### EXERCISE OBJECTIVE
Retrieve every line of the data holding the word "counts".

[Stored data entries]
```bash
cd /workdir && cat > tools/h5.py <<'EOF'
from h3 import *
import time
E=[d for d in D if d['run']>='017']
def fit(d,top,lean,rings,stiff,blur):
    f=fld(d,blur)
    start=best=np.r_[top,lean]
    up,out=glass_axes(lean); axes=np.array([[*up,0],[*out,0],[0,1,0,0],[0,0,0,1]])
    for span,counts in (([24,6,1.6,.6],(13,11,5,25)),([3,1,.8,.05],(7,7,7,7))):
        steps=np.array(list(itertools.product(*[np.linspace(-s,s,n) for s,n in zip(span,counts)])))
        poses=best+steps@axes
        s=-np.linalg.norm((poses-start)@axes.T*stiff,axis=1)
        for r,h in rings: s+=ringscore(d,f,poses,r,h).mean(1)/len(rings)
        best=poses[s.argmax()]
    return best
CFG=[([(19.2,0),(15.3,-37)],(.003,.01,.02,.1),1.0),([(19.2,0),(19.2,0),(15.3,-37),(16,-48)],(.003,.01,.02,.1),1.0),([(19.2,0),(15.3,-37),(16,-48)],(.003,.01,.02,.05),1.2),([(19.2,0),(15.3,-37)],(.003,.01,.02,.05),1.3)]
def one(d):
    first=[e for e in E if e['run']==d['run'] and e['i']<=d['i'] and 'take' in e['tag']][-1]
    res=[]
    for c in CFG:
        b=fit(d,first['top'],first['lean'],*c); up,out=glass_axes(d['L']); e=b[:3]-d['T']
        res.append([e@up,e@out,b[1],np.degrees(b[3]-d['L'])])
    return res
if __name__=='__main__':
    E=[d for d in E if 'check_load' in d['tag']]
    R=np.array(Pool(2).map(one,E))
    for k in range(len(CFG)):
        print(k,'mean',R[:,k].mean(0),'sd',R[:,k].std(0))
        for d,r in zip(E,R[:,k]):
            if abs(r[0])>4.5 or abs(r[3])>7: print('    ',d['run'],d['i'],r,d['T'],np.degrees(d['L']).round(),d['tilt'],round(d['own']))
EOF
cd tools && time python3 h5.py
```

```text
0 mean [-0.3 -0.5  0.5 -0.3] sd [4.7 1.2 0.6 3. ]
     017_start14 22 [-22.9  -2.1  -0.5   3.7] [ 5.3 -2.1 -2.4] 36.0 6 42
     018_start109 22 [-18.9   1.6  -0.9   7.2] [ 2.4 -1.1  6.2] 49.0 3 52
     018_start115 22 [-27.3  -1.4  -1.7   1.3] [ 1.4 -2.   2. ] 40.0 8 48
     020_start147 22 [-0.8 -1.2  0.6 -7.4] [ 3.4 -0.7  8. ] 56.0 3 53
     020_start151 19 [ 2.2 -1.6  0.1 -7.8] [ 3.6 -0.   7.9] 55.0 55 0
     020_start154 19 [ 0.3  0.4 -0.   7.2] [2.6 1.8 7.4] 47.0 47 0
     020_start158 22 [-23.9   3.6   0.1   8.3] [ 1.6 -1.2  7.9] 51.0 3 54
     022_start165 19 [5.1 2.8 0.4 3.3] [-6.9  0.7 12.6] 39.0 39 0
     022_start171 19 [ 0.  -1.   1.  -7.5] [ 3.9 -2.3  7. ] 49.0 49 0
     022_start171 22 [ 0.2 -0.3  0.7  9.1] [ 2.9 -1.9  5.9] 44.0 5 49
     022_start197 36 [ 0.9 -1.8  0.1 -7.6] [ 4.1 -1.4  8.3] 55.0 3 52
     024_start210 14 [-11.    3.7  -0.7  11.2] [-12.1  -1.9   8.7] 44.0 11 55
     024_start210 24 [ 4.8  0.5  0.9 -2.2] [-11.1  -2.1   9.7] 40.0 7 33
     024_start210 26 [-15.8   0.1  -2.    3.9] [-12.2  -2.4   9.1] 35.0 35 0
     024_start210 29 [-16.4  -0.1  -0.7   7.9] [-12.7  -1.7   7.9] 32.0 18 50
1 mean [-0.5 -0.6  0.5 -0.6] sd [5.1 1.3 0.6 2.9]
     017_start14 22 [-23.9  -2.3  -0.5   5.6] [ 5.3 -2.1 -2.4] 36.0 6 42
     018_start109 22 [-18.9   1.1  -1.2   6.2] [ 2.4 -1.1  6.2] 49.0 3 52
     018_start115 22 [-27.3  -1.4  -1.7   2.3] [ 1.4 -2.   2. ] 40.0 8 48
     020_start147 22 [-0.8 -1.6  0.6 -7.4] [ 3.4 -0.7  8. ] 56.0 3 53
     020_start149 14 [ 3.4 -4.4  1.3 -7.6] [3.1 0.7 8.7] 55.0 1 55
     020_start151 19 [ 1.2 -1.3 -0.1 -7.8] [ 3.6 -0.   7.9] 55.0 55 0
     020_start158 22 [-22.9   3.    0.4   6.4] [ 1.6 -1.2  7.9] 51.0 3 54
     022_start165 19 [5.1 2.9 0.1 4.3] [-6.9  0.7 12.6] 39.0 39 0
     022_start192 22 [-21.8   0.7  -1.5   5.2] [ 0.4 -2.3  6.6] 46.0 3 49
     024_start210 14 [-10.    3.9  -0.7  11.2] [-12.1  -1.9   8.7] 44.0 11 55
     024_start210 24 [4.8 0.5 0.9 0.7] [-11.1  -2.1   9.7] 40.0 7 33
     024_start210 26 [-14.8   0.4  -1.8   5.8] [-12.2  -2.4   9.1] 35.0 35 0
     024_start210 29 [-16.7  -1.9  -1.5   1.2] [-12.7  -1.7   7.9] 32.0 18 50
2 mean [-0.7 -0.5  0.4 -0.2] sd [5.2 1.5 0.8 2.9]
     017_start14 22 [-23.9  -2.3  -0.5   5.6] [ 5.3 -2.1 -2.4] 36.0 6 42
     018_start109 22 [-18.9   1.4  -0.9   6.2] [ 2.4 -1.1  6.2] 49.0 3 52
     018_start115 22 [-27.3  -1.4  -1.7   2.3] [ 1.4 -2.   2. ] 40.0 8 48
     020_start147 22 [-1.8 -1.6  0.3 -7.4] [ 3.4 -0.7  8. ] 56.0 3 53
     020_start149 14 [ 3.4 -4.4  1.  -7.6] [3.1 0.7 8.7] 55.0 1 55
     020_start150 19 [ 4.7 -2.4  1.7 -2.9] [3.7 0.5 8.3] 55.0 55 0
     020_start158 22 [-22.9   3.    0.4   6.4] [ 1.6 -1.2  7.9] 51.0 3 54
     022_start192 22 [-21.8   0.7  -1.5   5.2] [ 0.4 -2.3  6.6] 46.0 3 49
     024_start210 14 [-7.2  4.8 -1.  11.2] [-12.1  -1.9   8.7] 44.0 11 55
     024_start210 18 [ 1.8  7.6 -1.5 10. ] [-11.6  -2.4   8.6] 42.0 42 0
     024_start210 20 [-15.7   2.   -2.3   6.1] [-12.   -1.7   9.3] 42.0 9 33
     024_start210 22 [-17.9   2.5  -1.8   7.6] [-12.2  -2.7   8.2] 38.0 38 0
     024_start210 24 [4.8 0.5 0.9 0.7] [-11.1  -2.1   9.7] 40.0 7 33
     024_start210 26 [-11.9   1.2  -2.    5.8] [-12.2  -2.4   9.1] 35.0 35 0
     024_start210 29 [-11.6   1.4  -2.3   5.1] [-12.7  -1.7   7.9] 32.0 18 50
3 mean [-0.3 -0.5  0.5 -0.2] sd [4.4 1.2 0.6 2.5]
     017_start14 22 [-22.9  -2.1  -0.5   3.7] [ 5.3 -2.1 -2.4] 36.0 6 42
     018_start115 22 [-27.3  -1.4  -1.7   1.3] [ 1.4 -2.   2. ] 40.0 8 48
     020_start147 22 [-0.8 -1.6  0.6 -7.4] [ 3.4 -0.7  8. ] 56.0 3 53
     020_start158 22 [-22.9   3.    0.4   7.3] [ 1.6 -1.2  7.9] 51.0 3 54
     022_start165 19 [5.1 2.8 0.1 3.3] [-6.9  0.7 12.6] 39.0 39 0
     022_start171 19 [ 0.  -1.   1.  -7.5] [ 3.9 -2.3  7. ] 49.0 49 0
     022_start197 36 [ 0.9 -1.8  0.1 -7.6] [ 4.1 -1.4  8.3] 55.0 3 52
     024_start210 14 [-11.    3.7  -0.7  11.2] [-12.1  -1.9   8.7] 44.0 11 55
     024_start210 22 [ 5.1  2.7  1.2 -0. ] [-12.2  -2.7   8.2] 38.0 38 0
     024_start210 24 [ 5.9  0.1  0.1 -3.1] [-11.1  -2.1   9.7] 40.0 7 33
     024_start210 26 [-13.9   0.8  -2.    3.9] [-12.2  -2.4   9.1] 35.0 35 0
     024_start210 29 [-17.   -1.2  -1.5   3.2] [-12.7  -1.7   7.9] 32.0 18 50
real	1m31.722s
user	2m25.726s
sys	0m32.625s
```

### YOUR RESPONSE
    for span,counts in (([24,6,1.6,.6],(13,11,5,25)),([3,1,.8,.05],(7,7,7,7))):
        steps=np.array(list(itertools.product(*[np.linspace(-s,s,n) for s,n in zip(span,counts)])))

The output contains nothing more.